Through both modeling and observation, Sarris et al. (2017) have shown that small-amplitude electron flux oscillations can also be produced without injections of energetic particles, through the drift resonance of energetic electrons with broadband magnetic and electric field waves. This resonant interaction is more prominent when waves have enhanced power at frequencies that are close to the electrons' drift frequency around the Earth, which lies in the ultralow frequency (ULF) range of waves, and in particular in the Pc4 and Pc5 ranges of frequencies (see, e.g., the classification of ULF waves by Jacobs et al., 1964). Such fluctuations lead to radial transport and to an increase or decrease in the flux, depending on the radial gradient of the local Phase Space Density (PSD) (e.g., Schulz & Lanzerotti, 1974), while producing oscillations in the electron flux, whose frequency is roughly the electrons' drift frequency.

The electron flux oscillations associated with radial diffusion are distinctly different from the drift echoes following an injection: The latter are characterized by a large initial flux enhancement and a gradual decrease of the subsequent drift periodic peaks, due to phase mixing (see, e.g., Birn et al., 1997; Patel et al., 2019; Reeves et al., 1996; Sarris & Li, 2005) the former are characterized by flux oscillations of significantly smaller magnitude, which may increase, decrease, or remain steady, depending on the field oscillations and the PSD gradient. These oscillations are a unique identifier of radial transport, since other acceleration mechanisms, such as local heating by wave-particle interactions, cause oscillations at the electron's cyclotron frequency, which is much faster than a typical electron detector's response. Contrary to radial transport, local acceleration is expected to be characterized by a relatively smooth increase of electron flux with no oscillation near the electrons' drift frequency.

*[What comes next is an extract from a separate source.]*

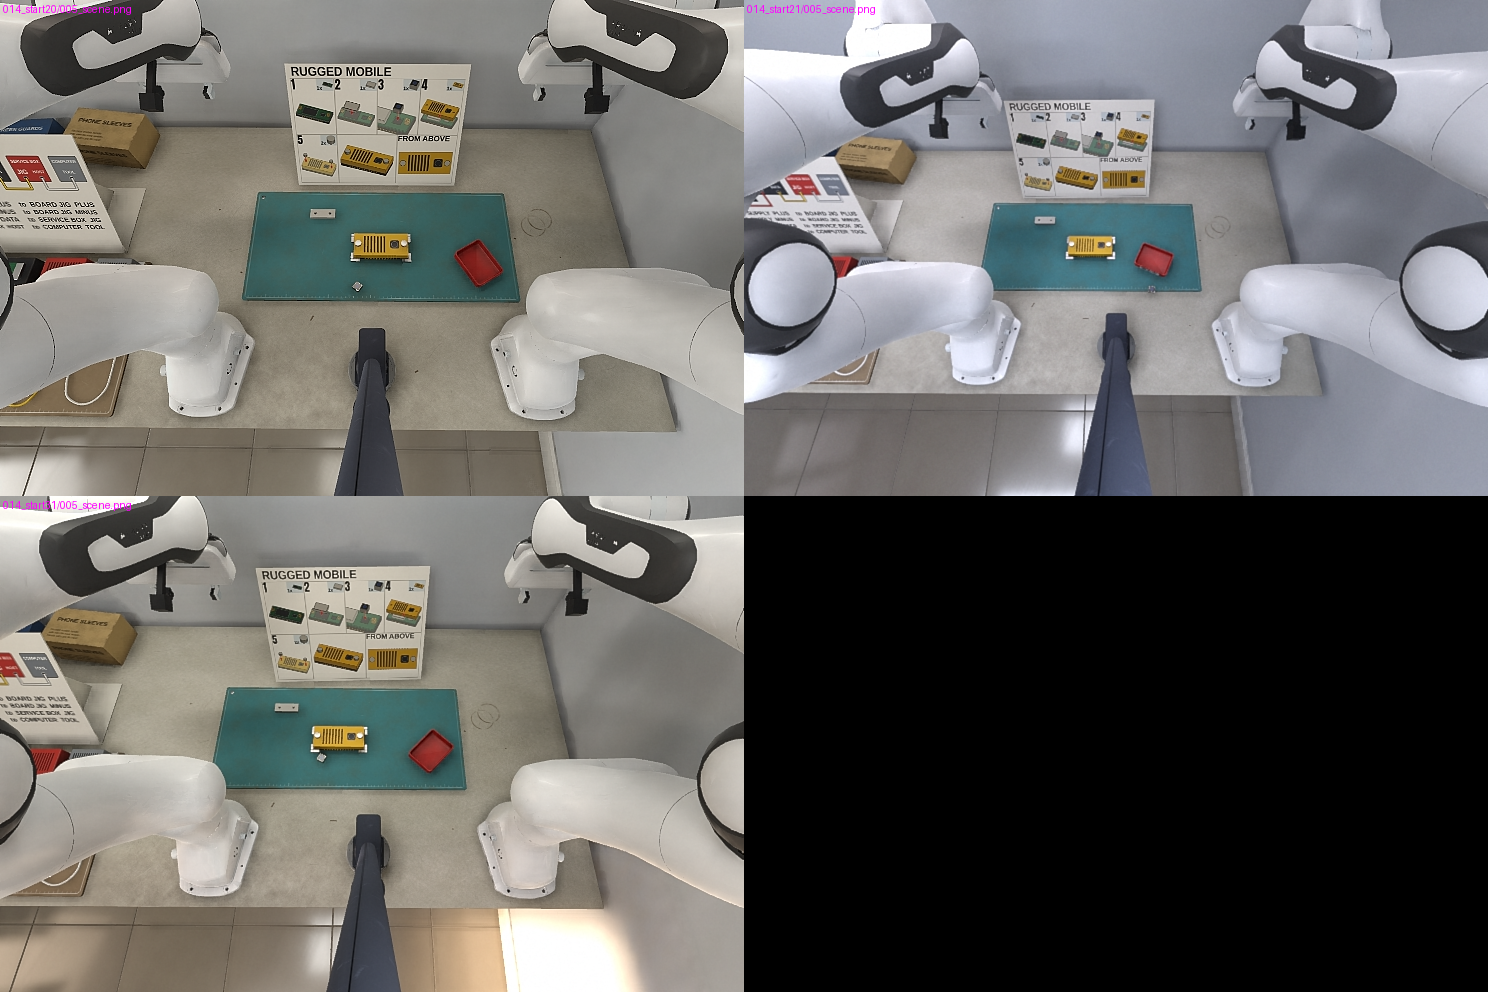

As it will be demonstrated below through measurements and simulation, a key factor in being able to detect flux oscillations is energy resolution of the particle detectors. The underlying principle is that, if the energy range of each channel of a detector is large, then electrons in each channel with different energies and drift periods will partially phase mix, obscuring the apparent amplitude of flux oscillations. The high-energy resolution of the Van Allen Probes' Magnetic Electron Ion Spectrometer (MagEIS) instrument (Blake et al., 2013) mitigates phase mixing and allows flux oscillations to be observed more clearly than has been possible in the past. Flux oscillations at the electrons' drift periods are often seen in multiple energy channels, particularly at the spacecraft apogee. Their amplitude varies between channels, indicating an energy dependence of the radial diffusion process, as discussed below.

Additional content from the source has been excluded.